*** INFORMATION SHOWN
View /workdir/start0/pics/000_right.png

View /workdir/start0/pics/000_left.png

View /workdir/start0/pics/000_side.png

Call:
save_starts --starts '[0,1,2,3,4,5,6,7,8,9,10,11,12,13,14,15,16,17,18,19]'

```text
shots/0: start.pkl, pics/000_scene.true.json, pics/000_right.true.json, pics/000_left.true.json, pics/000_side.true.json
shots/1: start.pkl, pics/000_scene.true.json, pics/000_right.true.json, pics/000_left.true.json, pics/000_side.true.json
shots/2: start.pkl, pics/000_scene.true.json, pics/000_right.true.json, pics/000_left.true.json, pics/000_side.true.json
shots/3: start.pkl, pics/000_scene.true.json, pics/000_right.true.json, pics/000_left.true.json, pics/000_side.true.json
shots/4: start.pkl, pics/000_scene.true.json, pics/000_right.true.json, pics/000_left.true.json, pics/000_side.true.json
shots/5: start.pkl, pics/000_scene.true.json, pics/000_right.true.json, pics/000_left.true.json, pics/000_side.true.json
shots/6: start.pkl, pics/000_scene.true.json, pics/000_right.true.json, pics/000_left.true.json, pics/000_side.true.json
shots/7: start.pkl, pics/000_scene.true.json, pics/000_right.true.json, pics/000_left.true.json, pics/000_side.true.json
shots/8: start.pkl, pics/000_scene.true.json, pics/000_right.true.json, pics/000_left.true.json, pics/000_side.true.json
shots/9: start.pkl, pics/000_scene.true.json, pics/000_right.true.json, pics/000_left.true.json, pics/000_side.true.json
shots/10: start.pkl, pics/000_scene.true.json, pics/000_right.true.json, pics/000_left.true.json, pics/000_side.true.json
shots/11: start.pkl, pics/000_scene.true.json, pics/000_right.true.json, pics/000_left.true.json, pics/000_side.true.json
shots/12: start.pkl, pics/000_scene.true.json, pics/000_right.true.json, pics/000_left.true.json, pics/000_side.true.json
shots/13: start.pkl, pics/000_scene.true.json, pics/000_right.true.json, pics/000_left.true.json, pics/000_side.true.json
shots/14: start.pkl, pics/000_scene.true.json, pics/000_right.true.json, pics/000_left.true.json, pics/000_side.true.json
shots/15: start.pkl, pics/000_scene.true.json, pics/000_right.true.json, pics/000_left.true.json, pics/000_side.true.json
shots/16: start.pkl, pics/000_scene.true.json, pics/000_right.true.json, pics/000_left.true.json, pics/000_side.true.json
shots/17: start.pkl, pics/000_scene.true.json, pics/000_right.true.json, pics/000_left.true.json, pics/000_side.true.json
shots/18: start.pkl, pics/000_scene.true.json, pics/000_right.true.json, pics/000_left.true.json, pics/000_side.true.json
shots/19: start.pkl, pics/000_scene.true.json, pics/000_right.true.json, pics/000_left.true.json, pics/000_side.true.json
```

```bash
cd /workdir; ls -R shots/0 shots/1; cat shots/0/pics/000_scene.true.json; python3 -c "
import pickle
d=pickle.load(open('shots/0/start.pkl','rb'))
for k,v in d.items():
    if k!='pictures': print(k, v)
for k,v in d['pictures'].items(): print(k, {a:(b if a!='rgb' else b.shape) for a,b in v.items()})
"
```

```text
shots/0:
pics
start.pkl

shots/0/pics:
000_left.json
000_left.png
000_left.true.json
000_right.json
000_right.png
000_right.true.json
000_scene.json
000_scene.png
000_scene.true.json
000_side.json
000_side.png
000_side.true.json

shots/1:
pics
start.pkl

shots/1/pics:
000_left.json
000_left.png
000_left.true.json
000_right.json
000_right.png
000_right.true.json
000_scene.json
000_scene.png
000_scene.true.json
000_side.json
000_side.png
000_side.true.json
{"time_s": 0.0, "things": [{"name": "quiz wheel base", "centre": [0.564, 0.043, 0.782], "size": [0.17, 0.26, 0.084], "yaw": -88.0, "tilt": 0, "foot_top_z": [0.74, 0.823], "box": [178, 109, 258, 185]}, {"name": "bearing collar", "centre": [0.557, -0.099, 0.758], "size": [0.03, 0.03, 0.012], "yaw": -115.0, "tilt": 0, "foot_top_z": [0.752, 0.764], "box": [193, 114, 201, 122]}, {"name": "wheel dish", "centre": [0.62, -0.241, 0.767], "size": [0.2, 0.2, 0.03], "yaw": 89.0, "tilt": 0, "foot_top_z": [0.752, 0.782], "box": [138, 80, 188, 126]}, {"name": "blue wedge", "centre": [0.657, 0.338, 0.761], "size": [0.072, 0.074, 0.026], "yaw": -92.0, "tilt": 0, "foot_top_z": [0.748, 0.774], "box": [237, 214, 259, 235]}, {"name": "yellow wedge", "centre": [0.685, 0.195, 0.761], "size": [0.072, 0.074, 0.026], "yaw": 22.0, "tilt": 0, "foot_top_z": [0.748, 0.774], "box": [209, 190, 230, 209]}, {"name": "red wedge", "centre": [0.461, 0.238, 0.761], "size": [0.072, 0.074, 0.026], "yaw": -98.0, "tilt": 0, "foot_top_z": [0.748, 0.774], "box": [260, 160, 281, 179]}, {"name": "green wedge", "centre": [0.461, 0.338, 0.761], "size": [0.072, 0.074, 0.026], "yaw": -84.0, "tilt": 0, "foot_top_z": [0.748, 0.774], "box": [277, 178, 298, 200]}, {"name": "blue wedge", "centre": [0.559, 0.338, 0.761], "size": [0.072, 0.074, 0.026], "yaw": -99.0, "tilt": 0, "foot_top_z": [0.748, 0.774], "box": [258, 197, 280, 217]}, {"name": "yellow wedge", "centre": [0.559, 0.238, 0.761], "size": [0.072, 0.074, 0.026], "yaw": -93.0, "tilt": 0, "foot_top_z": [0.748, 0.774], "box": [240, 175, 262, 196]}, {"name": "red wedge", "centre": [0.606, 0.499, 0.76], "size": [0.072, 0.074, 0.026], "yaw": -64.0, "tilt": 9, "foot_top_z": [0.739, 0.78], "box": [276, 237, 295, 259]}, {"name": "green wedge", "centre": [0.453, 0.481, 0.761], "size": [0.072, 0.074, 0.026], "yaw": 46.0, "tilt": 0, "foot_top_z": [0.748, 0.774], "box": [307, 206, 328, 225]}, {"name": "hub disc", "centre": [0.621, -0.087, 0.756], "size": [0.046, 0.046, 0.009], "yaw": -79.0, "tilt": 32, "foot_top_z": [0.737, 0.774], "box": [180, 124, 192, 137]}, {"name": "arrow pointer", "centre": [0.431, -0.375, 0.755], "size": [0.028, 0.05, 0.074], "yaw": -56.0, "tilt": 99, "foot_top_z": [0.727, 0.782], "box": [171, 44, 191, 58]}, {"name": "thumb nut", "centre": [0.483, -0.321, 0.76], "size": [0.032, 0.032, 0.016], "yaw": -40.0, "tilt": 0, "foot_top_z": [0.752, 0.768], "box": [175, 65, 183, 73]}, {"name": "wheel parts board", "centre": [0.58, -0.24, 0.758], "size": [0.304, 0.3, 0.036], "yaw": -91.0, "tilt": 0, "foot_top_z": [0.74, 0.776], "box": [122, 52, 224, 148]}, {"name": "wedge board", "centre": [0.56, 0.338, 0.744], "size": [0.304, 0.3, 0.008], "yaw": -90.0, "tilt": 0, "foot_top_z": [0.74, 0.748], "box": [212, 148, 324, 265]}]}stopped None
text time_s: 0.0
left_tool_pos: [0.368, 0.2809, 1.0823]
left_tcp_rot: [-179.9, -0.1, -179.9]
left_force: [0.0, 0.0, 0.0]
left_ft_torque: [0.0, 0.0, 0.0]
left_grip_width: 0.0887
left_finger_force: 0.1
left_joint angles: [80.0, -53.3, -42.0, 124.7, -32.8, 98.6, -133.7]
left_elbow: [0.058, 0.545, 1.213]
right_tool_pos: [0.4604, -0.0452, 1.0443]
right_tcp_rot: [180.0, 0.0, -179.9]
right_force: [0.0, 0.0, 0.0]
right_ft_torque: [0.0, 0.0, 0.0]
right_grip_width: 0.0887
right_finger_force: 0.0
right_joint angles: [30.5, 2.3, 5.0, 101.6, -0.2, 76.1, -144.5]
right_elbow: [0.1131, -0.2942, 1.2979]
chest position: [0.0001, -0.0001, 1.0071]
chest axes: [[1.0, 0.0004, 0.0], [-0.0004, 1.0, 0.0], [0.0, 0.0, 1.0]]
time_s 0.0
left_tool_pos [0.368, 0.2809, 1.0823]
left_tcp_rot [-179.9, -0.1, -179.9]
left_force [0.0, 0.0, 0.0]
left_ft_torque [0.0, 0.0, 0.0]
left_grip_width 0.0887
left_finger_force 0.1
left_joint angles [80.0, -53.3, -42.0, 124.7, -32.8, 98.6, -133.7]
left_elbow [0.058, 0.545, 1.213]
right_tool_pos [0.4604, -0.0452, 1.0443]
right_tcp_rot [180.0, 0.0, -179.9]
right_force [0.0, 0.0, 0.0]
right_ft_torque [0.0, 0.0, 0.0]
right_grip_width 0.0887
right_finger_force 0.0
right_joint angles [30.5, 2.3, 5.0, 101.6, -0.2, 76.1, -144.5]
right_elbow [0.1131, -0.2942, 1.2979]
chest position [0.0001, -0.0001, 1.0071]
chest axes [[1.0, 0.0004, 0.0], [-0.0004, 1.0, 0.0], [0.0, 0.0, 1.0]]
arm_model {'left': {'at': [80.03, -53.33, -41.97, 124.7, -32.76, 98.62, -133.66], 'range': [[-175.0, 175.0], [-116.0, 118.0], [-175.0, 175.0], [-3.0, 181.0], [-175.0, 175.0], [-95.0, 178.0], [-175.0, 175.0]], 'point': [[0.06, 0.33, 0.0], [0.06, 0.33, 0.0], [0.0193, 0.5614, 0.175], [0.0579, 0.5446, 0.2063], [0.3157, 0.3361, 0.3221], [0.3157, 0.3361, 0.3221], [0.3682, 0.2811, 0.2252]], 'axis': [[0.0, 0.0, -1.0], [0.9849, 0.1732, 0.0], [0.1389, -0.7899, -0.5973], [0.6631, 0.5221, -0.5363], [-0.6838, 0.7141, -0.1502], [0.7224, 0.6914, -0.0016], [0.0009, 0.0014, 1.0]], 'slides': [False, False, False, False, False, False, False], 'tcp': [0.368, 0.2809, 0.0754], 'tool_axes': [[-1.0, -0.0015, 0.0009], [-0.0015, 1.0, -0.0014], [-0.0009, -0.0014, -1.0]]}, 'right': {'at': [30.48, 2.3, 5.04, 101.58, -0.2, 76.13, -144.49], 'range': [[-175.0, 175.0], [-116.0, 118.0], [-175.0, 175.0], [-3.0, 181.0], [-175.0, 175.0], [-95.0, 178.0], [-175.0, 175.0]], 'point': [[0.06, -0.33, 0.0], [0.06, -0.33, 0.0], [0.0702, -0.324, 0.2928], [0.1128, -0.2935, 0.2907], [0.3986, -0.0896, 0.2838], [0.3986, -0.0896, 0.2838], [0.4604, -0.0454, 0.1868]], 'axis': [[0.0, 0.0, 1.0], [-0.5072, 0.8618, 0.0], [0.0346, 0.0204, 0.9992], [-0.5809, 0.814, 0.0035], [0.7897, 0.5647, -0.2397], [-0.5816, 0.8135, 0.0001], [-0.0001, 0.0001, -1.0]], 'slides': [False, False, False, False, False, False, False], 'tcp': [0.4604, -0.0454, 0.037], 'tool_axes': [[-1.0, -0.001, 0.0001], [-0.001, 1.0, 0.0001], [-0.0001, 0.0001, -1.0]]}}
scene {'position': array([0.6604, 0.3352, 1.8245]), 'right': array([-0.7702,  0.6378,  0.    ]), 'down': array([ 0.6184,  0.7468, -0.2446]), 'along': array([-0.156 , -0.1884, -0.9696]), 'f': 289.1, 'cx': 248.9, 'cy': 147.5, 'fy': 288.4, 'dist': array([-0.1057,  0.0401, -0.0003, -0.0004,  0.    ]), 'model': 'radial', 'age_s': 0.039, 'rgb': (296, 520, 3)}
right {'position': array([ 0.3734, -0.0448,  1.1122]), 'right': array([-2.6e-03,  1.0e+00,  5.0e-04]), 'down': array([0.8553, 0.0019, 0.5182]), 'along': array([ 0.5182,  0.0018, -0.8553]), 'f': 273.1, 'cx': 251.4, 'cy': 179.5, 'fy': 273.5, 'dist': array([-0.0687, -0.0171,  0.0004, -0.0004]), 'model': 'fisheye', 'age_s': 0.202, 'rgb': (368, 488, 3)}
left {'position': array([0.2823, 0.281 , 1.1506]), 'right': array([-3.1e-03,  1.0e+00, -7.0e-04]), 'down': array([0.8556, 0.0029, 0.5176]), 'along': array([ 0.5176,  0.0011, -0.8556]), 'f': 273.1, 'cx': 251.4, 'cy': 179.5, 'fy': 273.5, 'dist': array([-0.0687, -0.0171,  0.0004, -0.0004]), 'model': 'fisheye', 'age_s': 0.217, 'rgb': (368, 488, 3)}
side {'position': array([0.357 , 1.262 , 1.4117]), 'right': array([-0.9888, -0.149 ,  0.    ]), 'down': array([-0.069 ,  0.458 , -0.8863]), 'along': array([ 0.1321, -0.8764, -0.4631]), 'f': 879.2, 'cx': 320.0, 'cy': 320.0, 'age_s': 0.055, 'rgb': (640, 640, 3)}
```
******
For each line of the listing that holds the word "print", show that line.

    if k!='pictures': print(k, v)
for k,v in d['pictures'].items(): print(k, {a:(b if a!='rgb' else b.shape) for a,b in v.items()})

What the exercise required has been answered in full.